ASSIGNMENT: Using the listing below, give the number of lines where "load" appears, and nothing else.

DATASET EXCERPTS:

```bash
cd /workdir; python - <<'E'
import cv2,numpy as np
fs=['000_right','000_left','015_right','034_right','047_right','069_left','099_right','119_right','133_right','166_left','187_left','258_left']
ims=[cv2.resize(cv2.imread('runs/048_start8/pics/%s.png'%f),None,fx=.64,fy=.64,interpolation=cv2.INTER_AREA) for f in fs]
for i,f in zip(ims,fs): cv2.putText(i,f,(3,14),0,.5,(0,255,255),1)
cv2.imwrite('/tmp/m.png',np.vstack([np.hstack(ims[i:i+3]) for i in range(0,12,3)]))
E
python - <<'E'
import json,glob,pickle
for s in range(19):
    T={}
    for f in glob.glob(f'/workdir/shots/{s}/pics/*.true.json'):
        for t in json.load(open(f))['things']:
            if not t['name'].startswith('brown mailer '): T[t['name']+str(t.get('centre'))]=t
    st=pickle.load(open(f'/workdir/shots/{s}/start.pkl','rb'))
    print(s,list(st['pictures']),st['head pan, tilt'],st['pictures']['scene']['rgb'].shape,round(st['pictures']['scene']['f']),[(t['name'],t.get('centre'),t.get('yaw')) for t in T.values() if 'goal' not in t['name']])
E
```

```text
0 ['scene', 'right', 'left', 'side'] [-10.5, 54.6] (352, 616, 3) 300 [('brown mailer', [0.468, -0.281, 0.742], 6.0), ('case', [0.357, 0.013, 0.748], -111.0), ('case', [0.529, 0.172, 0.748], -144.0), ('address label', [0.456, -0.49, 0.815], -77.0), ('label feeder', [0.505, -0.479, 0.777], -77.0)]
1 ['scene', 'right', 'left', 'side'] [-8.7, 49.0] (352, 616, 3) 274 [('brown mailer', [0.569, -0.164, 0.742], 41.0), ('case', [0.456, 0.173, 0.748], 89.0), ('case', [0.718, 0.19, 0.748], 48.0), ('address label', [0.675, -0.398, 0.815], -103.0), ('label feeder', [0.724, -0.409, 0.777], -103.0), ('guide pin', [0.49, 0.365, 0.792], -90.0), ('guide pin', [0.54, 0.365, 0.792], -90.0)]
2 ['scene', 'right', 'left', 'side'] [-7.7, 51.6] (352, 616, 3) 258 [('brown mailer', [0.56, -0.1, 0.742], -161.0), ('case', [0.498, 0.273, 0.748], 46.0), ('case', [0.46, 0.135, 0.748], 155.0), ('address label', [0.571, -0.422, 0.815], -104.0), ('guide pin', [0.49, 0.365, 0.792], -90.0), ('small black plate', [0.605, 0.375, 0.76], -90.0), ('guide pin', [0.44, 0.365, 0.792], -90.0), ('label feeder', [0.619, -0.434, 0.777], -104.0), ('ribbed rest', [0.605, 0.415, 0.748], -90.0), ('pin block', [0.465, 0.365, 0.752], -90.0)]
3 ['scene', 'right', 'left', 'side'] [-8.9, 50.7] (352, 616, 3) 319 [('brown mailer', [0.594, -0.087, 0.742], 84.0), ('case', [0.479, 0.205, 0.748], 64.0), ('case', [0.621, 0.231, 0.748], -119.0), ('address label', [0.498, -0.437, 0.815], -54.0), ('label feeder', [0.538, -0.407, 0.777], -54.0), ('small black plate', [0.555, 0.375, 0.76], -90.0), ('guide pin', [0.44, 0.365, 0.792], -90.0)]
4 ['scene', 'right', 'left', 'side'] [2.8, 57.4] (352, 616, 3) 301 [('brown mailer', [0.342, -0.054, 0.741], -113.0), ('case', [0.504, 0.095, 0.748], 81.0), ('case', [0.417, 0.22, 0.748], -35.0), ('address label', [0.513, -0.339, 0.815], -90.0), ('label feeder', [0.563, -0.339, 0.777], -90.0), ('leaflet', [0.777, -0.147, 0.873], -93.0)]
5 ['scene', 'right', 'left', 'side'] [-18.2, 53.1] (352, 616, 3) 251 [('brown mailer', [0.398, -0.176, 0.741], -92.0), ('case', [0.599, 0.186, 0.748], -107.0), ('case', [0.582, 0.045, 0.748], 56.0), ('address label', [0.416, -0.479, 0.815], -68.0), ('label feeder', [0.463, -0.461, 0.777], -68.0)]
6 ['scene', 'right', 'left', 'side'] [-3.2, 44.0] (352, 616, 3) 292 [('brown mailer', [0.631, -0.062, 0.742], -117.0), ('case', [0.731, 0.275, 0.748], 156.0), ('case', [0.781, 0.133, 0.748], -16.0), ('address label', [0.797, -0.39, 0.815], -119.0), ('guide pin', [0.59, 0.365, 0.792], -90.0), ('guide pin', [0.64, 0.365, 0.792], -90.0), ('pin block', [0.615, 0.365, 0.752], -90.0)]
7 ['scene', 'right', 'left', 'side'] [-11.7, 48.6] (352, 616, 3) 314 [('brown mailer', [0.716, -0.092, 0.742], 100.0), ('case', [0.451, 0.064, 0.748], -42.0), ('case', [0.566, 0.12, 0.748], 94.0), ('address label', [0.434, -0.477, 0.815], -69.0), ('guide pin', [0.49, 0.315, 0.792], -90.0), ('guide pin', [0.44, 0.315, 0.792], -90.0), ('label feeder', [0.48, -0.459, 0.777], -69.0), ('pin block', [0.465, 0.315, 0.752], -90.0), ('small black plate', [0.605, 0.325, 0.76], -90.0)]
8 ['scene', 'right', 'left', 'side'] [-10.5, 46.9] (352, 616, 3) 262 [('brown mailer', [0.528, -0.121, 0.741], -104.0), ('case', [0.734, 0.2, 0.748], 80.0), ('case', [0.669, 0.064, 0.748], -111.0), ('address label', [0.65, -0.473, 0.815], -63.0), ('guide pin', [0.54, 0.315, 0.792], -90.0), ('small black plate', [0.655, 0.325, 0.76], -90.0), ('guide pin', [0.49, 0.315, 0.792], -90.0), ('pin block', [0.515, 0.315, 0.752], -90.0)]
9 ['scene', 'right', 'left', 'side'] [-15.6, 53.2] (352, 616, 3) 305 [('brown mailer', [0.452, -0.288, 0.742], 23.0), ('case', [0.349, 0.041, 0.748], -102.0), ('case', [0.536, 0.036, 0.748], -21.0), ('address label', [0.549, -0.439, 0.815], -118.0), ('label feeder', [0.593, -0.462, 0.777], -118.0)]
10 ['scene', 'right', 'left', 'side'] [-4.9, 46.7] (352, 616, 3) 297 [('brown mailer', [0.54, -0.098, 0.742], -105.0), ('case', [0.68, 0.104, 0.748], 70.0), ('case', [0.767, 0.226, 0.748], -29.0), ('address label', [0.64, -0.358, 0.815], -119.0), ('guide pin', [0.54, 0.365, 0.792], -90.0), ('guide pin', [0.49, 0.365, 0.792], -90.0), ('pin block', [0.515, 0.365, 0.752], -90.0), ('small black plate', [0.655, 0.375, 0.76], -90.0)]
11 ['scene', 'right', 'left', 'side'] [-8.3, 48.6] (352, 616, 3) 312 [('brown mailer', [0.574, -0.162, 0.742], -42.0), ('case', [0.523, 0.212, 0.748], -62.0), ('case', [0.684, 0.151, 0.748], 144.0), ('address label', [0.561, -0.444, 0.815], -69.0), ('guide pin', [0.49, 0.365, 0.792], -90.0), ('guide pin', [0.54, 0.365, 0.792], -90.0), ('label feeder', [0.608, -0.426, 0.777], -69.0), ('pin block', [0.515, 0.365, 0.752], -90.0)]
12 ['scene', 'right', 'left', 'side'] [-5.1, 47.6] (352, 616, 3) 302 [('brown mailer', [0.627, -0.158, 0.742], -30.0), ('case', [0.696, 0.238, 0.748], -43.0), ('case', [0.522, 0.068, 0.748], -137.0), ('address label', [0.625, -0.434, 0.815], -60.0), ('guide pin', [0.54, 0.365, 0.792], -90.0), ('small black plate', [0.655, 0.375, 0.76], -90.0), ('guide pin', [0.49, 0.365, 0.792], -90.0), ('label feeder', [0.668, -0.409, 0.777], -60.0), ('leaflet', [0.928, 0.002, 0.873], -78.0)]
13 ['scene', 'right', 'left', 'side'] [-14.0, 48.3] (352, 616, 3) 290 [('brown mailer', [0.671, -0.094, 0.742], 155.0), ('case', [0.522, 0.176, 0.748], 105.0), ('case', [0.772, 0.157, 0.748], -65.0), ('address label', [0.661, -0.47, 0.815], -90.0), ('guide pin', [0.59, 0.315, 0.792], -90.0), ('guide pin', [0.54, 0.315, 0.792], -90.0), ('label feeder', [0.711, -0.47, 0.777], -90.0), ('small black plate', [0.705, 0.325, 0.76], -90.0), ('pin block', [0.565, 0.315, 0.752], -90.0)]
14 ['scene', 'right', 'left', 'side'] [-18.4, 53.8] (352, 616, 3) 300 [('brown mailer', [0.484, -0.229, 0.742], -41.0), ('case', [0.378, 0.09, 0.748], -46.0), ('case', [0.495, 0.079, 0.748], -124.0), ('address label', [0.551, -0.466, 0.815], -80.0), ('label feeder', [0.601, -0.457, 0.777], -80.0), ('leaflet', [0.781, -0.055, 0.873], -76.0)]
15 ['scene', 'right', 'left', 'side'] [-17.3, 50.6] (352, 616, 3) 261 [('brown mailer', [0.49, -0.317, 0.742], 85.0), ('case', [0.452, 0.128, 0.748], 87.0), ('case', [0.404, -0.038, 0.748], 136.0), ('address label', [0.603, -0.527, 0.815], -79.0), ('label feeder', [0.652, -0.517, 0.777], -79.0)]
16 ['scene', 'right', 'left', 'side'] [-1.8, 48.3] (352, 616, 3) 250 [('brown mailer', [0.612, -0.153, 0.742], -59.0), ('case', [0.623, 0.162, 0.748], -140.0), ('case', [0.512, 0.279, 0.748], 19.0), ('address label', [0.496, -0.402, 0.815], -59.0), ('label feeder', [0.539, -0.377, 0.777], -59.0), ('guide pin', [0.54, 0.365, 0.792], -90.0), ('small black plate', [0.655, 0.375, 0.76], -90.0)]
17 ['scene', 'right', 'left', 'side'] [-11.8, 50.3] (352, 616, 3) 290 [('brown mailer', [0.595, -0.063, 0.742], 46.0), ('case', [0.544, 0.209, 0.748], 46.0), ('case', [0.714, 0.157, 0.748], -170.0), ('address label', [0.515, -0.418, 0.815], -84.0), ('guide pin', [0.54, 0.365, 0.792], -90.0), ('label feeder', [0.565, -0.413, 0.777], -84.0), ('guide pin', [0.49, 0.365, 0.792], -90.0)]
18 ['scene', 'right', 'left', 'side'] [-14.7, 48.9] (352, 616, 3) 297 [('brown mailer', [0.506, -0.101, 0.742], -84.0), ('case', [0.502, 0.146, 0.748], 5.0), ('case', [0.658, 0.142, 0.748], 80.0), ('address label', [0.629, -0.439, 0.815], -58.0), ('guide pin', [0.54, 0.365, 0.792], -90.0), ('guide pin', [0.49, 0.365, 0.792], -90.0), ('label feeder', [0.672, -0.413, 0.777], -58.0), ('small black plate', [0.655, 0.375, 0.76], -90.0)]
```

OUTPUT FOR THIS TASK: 2